Hi,
The grad function can be used to calculate partial derivative according to this post. As per documentation,
If
create_graph=True
, graph of the derivative will be constructed, allowing to compute higher order derivative products.
and retain_graph
will be automatically set to True
. However, I’m a bit confused how it works, or in other words, what should the computation graph look like by using this option.
As a tractable example, let x be a known vector, f be a torch.nn.Module
instance that returns a scalar, and θ be the parameters of f:
To implement this loss, which will be subsequently differentiated against θ, I think a good implementation should:
- not compute gradient with respect to θ when evaluating the partial gradient with respect to x
- have the two occurrences of x sharing the same data
- contain only one graph for f(x;θ)
- treat the partial derivative in the second term as a new function with respect to θ
The computation graph I’d like to achieve should appear as: (legend: node without border → requires_grad=False; node in oval border → requires_grad=True; node in rectangle border → torch.nn.Module
instance or similar entity in a computation graph; node in diamond border → the scalar output i.e. the loss)
To attain the desired computation graph I may write the following code (version: PyTorch-0.4.1
):
# `x` is the input such that x.requires_grad is False;
# `f` is the network
# As a specific example, assume that:
# x = torch.rand(3)
# f = torch.nn.Linear(3, 1)
import torch
from torch.autograd import grad
# build graph for f(x;theta) without derivative
loss1 = f(x)
# only_inputs=True: so that gradient of f(x) with respect to theta is not evaluated here
# create_graph=True: so that `dfdx` can be used as intermediate node in other graph
# retain_graph=False: so that we won't have a duplicate graph for f(x)

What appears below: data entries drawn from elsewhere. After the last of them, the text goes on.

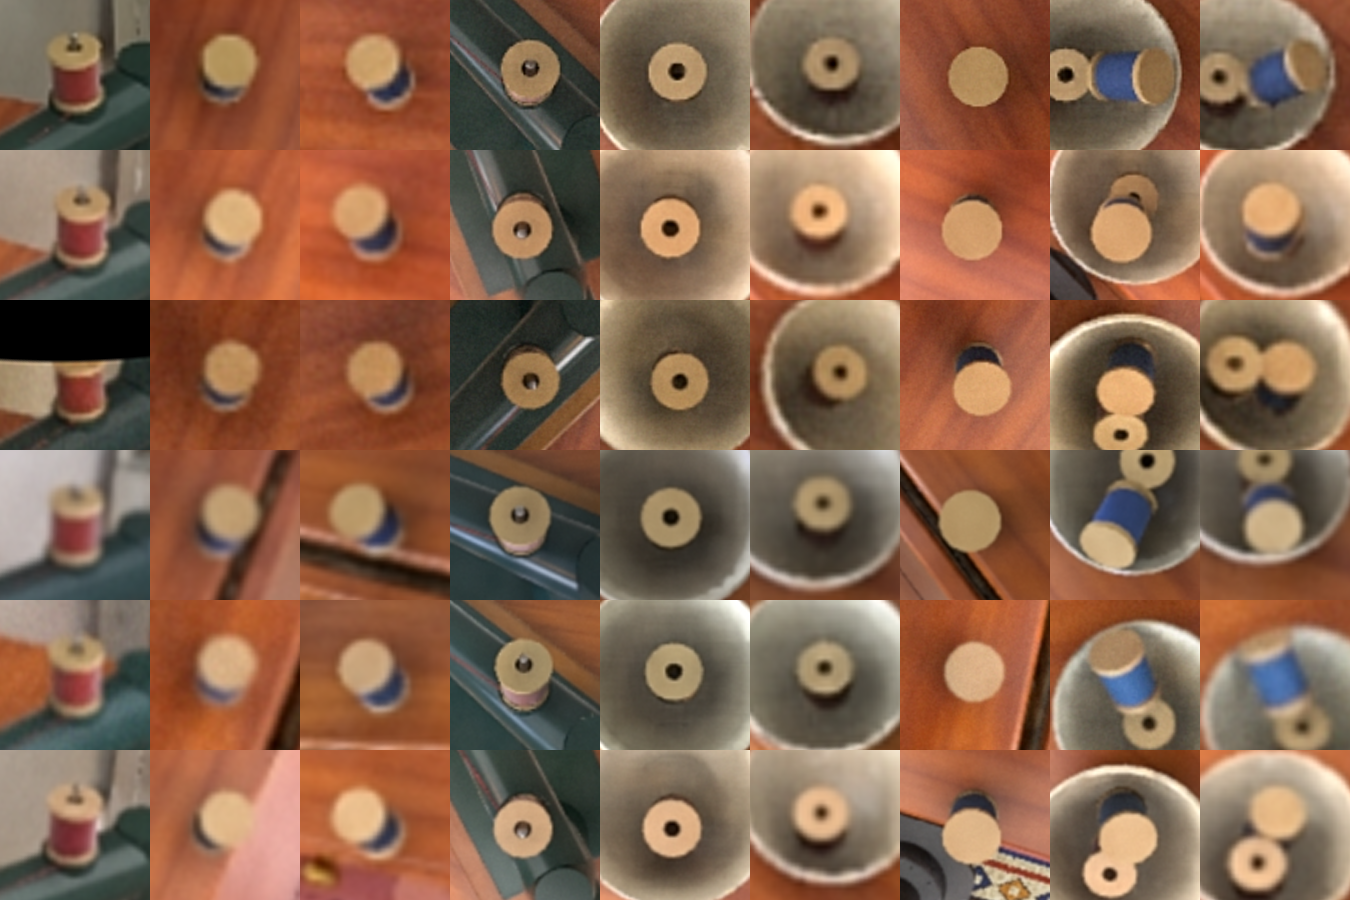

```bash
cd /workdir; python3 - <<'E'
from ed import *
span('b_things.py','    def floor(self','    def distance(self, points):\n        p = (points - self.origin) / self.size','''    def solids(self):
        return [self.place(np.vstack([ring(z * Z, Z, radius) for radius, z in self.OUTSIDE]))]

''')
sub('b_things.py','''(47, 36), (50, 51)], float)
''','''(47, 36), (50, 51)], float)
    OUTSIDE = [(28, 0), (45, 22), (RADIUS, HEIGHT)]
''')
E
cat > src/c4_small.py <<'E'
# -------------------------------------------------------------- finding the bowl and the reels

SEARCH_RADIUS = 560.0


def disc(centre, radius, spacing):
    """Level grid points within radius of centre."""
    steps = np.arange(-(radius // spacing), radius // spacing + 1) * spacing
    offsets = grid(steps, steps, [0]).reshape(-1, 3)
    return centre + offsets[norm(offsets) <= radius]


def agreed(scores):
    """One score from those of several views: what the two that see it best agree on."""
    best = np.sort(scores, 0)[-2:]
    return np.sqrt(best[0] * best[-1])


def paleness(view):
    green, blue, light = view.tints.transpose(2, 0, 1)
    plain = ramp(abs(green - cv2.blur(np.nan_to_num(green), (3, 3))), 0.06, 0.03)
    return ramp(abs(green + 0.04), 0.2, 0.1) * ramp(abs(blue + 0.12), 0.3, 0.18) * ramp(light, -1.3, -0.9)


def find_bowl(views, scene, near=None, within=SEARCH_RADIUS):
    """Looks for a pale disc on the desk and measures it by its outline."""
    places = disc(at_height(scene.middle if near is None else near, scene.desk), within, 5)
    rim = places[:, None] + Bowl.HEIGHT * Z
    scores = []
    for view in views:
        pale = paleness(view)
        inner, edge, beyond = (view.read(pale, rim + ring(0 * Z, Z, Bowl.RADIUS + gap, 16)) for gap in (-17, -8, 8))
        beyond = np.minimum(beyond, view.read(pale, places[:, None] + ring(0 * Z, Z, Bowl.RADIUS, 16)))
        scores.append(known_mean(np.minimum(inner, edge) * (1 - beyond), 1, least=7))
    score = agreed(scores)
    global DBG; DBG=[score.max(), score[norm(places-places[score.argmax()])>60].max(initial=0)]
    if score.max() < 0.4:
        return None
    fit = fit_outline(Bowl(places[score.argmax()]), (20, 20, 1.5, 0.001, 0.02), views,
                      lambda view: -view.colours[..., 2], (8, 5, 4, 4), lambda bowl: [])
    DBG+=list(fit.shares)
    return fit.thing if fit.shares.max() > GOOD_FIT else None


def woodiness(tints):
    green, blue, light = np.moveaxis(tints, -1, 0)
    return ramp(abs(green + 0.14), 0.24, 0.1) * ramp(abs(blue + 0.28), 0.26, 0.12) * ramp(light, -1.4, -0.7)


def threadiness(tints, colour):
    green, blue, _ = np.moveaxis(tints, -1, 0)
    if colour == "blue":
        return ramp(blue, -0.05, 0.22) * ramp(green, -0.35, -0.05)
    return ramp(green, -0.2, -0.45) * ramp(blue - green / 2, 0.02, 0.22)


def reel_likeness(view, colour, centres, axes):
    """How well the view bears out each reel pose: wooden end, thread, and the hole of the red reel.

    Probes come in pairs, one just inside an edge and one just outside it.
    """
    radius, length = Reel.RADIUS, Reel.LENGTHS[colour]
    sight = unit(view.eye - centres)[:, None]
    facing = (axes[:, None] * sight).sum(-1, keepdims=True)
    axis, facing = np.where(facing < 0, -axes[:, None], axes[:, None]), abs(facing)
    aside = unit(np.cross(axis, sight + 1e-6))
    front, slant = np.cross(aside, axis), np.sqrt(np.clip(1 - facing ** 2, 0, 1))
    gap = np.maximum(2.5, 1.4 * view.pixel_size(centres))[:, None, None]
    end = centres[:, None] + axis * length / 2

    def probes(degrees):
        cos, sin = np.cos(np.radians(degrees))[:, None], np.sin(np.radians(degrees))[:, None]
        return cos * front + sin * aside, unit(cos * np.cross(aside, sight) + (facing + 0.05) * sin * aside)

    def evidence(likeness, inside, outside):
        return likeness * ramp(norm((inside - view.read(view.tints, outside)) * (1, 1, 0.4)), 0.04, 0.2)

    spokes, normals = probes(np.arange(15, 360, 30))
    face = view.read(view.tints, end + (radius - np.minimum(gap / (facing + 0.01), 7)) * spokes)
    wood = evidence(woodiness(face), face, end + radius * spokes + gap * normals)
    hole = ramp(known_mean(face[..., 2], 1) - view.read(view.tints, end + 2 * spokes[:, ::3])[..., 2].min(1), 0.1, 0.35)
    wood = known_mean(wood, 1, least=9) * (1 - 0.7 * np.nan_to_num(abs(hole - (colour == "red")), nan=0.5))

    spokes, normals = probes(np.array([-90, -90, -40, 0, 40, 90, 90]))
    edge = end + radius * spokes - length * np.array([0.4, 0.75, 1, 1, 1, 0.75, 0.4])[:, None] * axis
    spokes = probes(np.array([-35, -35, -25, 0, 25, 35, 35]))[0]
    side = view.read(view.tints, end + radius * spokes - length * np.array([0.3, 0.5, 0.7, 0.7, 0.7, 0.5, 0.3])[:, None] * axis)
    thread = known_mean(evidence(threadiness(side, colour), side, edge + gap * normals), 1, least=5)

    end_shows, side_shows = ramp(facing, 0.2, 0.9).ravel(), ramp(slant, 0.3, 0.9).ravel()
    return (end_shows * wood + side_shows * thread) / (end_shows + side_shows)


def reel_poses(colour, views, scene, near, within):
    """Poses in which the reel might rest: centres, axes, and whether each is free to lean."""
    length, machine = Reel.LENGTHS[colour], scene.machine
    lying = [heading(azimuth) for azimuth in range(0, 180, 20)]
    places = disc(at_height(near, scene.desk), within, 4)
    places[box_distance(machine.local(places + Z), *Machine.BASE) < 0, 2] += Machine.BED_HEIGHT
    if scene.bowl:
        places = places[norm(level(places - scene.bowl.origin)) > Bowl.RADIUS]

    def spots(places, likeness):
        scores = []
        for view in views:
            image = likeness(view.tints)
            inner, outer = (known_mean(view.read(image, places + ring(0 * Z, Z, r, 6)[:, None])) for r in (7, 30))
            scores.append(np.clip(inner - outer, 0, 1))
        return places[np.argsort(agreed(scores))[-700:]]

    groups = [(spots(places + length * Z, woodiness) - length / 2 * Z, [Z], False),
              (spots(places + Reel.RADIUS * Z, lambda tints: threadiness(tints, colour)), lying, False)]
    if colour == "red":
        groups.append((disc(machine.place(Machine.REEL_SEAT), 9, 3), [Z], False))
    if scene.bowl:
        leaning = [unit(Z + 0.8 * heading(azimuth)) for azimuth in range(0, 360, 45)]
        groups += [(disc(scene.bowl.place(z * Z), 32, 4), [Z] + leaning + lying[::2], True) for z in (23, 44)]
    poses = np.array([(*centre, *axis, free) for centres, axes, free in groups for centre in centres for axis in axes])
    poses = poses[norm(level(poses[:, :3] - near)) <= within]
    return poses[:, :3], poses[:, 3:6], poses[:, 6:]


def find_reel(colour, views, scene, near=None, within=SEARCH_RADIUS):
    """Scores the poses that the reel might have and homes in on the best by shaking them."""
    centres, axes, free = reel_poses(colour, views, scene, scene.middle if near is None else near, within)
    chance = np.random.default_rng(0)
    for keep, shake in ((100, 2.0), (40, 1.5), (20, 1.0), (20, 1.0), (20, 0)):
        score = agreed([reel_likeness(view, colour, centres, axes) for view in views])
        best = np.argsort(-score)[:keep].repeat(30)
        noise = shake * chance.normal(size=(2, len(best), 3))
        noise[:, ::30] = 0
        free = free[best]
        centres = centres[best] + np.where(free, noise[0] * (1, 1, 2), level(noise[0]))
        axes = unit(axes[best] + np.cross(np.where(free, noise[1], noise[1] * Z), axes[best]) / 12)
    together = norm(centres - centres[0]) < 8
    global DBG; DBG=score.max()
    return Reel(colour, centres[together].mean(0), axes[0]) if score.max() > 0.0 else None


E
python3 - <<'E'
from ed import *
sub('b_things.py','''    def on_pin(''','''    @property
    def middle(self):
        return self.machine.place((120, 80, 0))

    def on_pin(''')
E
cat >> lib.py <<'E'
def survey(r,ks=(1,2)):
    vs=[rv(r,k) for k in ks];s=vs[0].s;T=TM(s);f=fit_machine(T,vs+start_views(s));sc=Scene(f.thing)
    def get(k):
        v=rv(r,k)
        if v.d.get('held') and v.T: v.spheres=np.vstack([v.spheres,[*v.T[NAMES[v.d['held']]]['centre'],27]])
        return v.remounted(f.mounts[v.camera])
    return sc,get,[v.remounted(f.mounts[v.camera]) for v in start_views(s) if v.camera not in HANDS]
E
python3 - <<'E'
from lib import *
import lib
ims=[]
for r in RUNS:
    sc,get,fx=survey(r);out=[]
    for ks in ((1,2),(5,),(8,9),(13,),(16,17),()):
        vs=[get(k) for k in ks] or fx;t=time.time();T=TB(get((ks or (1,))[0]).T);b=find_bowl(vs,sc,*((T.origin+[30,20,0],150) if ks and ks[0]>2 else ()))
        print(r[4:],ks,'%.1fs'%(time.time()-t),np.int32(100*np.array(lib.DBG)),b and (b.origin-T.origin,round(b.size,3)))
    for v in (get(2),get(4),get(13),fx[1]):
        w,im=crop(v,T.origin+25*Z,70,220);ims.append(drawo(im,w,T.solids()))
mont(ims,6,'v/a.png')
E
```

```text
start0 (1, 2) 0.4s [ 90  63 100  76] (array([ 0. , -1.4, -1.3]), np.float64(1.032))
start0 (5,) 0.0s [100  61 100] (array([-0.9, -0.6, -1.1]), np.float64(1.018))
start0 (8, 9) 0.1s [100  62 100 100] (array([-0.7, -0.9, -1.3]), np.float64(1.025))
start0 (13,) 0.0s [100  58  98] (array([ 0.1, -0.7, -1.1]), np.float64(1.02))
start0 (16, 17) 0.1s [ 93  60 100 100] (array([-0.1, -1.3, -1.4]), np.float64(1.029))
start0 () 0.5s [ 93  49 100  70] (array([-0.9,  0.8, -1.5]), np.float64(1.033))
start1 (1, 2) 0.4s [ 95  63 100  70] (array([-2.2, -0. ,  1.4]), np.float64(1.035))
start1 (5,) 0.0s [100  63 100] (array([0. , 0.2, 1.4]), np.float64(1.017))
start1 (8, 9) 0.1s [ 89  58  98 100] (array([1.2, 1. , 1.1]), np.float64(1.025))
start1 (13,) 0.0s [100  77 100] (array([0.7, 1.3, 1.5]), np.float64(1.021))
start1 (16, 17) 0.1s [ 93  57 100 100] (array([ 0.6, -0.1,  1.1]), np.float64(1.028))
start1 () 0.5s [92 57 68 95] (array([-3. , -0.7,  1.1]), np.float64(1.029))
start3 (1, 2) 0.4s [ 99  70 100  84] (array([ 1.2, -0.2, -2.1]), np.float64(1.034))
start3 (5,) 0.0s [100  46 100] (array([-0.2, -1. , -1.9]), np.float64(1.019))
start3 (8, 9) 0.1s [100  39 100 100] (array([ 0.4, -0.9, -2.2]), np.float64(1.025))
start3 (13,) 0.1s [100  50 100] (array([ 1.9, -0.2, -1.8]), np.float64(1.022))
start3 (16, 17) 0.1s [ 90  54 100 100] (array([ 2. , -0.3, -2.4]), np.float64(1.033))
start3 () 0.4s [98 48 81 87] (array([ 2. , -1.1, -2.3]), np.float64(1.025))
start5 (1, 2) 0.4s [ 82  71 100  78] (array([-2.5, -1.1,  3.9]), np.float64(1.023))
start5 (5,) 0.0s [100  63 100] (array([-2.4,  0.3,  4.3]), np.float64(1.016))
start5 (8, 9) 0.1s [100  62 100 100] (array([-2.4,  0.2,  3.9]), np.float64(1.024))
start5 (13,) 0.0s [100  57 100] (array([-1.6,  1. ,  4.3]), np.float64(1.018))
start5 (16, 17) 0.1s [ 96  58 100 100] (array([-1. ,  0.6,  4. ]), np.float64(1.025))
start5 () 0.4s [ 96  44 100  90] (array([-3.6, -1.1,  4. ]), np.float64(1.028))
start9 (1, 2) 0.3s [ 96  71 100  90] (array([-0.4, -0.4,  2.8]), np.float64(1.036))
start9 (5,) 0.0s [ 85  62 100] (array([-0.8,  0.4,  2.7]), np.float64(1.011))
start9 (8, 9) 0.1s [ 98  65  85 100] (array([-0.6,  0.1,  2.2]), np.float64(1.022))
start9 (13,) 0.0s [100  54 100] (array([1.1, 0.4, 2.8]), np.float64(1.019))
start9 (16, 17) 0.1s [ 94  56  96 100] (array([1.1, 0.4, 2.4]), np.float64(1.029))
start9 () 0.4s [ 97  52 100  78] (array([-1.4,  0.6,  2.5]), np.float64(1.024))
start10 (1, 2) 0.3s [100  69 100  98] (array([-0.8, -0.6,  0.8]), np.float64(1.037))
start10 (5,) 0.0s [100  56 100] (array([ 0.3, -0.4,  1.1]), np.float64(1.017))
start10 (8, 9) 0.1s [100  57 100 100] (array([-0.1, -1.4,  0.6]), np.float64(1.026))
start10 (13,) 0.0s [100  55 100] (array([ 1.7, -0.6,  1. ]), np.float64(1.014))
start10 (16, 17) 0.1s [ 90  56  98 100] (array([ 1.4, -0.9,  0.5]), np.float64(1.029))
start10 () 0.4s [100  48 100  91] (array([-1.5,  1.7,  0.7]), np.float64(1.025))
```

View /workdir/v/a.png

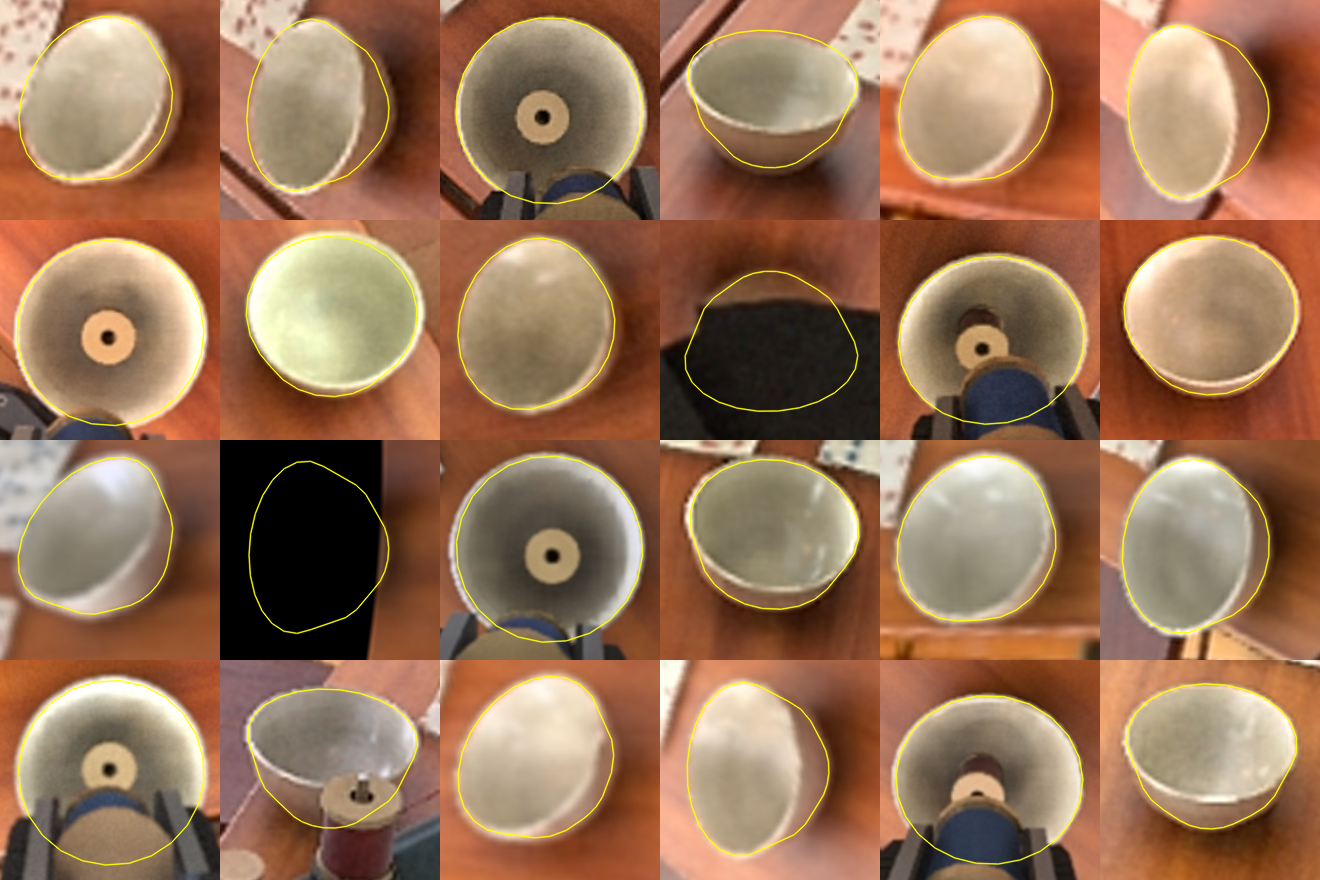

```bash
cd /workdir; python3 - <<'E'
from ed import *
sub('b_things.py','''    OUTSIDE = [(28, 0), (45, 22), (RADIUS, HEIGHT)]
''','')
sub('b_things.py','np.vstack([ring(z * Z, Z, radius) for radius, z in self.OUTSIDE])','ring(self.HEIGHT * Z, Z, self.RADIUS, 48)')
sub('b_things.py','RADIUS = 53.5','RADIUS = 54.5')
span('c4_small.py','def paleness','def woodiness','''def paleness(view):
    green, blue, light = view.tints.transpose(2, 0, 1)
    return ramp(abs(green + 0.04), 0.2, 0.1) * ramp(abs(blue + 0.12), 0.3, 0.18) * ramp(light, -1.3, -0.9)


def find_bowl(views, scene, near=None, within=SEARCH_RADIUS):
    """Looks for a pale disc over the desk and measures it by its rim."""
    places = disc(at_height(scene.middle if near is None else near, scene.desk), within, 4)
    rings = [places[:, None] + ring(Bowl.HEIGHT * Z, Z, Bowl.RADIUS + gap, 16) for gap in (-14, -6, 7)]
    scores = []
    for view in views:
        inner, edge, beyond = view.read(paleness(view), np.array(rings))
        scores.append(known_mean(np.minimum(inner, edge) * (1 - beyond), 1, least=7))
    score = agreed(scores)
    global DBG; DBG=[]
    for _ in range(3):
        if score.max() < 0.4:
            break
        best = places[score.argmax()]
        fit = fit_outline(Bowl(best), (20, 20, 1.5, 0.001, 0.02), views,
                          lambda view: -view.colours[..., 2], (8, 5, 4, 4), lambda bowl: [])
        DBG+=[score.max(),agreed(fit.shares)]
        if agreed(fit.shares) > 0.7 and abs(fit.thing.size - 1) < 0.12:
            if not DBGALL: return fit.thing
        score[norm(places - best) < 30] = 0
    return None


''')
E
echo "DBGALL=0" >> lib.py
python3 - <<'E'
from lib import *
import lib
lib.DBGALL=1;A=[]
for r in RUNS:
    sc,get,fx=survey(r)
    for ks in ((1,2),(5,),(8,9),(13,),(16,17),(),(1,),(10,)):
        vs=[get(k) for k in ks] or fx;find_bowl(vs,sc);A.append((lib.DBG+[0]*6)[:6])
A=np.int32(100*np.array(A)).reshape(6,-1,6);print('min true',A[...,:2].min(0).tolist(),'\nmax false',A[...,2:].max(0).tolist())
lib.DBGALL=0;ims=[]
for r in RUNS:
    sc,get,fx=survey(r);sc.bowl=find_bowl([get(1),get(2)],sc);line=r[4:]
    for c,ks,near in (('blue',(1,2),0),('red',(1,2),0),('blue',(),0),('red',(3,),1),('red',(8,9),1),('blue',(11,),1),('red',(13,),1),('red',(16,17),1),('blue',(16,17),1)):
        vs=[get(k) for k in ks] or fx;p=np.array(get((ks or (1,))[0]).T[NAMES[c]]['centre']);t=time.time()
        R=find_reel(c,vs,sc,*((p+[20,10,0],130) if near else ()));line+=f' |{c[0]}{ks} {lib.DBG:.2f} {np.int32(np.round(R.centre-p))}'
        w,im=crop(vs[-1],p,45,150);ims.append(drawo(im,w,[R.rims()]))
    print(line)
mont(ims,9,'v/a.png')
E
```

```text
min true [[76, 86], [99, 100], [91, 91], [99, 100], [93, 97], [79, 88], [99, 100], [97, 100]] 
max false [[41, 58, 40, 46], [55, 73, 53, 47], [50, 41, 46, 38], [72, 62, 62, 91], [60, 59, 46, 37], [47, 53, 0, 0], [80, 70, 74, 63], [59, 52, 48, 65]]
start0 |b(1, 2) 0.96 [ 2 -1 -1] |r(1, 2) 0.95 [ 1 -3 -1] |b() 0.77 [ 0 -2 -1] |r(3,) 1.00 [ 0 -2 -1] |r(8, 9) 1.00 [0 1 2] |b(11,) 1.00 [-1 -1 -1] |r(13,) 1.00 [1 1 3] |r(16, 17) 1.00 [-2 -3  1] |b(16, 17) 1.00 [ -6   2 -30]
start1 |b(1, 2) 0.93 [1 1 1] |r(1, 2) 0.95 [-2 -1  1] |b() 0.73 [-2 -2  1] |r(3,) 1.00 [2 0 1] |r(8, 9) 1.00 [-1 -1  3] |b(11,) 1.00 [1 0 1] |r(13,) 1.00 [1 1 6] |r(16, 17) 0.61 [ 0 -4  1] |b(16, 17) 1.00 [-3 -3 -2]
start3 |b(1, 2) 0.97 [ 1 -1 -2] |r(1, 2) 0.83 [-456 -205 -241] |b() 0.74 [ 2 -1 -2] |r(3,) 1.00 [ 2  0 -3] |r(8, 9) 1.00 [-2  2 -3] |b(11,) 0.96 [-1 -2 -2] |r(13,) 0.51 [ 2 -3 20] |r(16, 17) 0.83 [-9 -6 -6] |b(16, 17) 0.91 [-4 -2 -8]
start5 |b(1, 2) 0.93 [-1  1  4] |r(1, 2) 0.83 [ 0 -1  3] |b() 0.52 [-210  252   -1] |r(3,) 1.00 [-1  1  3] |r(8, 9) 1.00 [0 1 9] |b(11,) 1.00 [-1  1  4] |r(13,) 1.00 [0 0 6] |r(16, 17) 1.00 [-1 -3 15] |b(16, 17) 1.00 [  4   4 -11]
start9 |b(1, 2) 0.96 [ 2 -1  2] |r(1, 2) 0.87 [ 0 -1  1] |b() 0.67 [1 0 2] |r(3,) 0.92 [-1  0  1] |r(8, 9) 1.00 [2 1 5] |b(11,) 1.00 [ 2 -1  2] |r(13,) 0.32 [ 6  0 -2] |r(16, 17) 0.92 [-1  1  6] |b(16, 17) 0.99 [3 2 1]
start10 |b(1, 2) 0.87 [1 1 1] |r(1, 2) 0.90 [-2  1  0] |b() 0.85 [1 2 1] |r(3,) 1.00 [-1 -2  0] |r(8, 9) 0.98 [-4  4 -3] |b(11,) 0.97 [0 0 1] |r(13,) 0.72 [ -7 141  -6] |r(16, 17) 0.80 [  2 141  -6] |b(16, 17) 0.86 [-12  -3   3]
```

x_ = x.detach().requires_grad_()
dfdx, = grad(f(x_), x_, only_inputs=True, create_graph=True, retain_graph=False)
loss2 = torch.norm(dfdx, 1)
loss = loss1 + loss2
loss.backward()
This code snippet certainly compiles. However, it’s quite difficult for me to directly verify the result is correct. My questions here are:
- How to visualize the computation graph created by
create_graph=True
in the above simple code? - Does
retain_graph=False
do what I intend to do as shown in comment? What if I change toretain_graph=True
? - Is there a way to not compute
f(x)
twice while maintaining the same computation graph?
Thanks for reading till here! Thanks in advance for your help!